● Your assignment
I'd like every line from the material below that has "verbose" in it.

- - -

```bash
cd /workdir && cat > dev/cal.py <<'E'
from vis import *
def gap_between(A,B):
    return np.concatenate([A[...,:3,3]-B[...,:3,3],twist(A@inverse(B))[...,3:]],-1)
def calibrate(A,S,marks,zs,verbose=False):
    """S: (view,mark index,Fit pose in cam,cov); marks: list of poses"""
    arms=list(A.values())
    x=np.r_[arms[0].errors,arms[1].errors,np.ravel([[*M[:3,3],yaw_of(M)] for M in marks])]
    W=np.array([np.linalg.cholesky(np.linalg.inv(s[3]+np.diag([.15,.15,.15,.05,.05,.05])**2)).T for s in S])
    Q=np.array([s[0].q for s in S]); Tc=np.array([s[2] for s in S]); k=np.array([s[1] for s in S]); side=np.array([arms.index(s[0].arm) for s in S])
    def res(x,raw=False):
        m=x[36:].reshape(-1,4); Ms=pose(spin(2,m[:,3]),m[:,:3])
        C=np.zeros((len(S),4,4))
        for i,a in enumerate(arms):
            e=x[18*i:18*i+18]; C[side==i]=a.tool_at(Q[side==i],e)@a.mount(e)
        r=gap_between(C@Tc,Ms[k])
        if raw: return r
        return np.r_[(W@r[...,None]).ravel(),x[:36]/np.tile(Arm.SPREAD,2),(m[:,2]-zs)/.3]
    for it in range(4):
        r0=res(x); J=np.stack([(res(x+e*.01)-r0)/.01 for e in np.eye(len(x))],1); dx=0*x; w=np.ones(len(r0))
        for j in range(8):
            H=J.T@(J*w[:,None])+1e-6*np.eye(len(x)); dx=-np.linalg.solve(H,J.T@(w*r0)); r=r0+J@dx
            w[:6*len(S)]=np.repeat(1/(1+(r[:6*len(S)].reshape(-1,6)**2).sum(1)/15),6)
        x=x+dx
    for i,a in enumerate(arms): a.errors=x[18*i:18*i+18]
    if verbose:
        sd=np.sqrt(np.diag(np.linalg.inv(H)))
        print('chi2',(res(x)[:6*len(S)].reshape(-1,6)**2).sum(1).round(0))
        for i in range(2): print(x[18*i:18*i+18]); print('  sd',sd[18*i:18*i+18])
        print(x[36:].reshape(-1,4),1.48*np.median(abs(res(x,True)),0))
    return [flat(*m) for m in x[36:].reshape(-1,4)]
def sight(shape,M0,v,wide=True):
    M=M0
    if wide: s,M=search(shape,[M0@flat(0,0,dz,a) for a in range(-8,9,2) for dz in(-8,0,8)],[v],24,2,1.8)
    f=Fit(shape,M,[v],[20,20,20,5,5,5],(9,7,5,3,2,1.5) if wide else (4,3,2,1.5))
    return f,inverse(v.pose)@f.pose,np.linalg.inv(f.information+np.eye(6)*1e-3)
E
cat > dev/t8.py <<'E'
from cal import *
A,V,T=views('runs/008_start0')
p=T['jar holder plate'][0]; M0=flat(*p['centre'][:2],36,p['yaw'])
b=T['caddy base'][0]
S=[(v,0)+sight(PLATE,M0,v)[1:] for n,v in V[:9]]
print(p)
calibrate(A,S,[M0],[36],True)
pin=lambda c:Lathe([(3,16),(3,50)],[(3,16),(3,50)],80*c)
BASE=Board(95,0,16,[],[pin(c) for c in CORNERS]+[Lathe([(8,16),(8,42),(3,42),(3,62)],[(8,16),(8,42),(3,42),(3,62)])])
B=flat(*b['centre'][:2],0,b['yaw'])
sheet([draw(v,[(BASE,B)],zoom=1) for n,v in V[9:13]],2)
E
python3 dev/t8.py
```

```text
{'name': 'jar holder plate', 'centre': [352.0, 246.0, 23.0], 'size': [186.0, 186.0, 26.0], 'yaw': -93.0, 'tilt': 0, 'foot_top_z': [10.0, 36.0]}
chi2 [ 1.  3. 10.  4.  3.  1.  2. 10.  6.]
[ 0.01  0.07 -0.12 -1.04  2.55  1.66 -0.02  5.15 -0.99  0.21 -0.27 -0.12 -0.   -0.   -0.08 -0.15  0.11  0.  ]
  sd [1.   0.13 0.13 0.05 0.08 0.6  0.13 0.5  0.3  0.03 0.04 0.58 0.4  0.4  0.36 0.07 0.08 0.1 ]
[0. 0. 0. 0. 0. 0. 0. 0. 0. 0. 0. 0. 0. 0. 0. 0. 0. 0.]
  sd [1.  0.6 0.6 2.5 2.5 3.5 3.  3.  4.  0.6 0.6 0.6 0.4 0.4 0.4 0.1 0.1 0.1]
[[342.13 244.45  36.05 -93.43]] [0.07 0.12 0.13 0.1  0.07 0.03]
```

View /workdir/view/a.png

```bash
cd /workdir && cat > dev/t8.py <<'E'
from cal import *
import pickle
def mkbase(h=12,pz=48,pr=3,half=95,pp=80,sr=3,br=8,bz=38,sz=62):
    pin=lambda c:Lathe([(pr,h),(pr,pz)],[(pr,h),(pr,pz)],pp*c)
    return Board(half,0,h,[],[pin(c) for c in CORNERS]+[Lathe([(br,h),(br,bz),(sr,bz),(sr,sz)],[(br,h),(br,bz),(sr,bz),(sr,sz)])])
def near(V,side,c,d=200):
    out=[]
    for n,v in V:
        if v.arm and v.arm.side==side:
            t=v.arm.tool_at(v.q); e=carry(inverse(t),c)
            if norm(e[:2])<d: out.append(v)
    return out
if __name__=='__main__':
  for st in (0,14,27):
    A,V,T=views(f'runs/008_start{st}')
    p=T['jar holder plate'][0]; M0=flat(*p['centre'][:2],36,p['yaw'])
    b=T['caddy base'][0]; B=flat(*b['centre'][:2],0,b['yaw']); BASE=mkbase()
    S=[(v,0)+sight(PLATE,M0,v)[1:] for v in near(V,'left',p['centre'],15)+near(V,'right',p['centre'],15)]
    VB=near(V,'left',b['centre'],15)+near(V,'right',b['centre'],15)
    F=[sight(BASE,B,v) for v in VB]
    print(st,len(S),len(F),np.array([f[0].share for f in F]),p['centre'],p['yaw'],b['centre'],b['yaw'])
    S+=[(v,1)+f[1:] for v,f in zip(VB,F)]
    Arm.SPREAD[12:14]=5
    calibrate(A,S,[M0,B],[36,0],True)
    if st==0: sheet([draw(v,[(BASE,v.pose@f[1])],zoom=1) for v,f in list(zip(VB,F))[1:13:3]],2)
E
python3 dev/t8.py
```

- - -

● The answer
def calibrate(A,S,marks,zs,verbose=False):
    if verbose:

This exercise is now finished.